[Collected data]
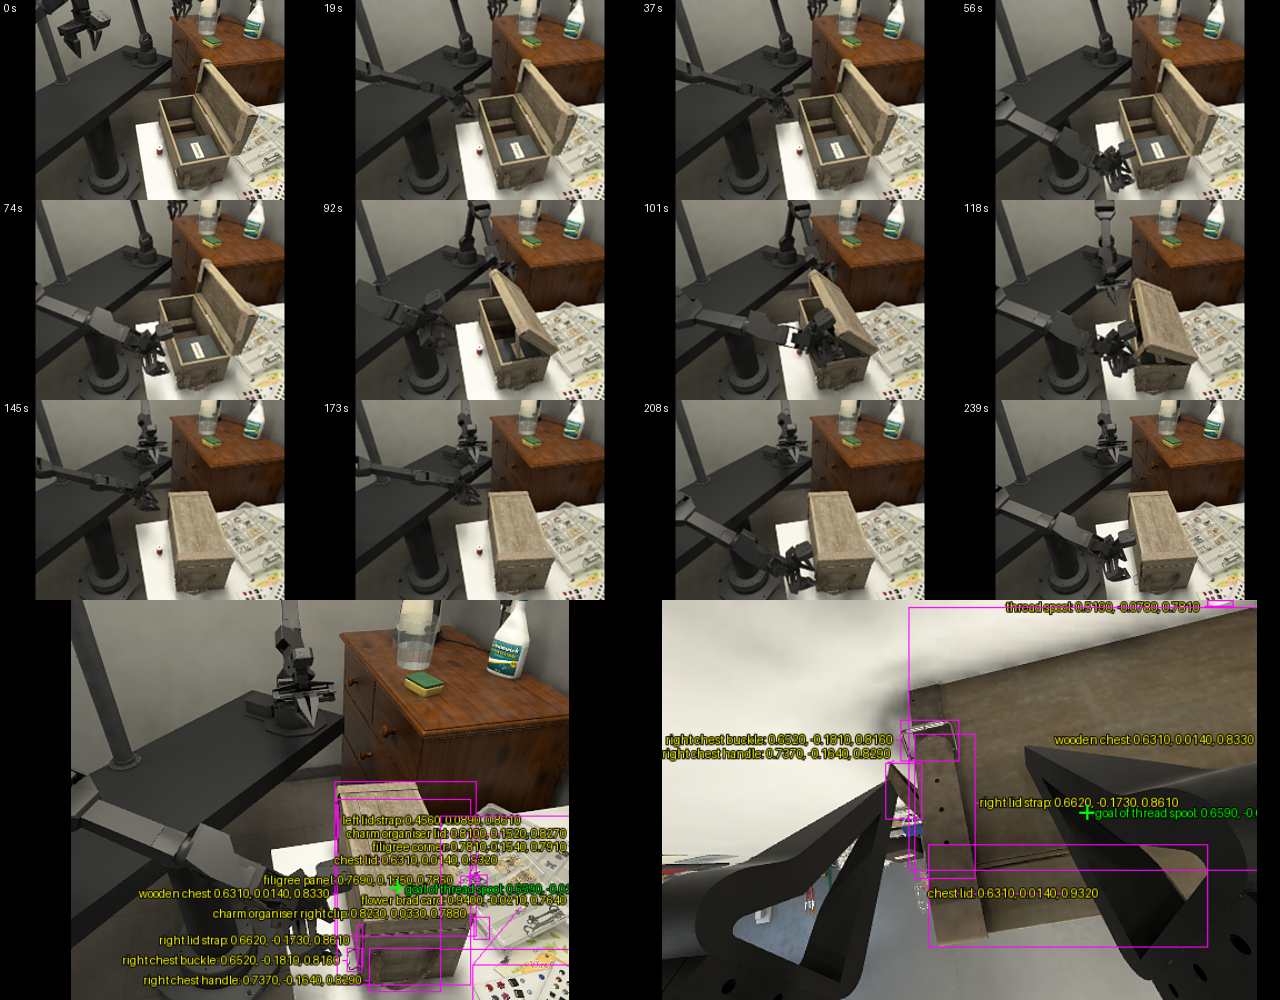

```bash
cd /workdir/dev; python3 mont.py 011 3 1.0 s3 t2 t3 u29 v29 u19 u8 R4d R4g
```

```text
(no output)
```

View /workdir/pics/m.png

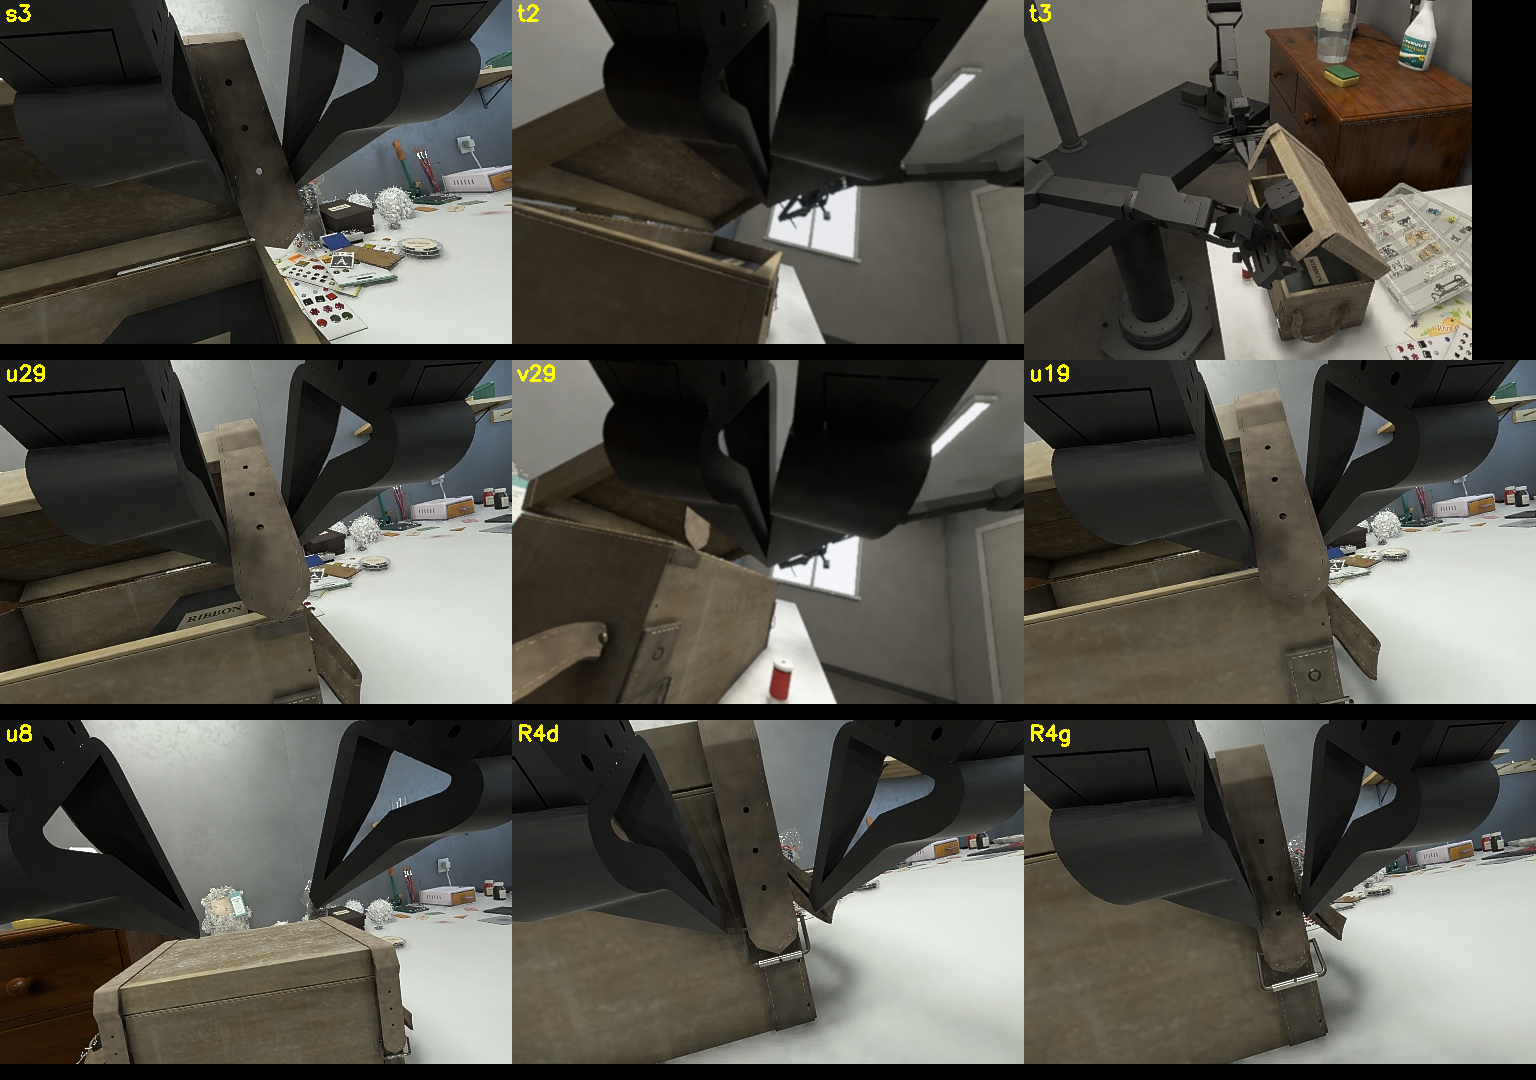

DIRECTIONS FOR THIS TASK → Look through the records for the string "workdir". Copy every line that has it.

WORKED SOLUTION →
cd /workdir/dev; python3 mont.py 011 3 1.0 s3 t2 t3 u29 v29 u19 u8 R4d R4g
View /workdir/pics/m.png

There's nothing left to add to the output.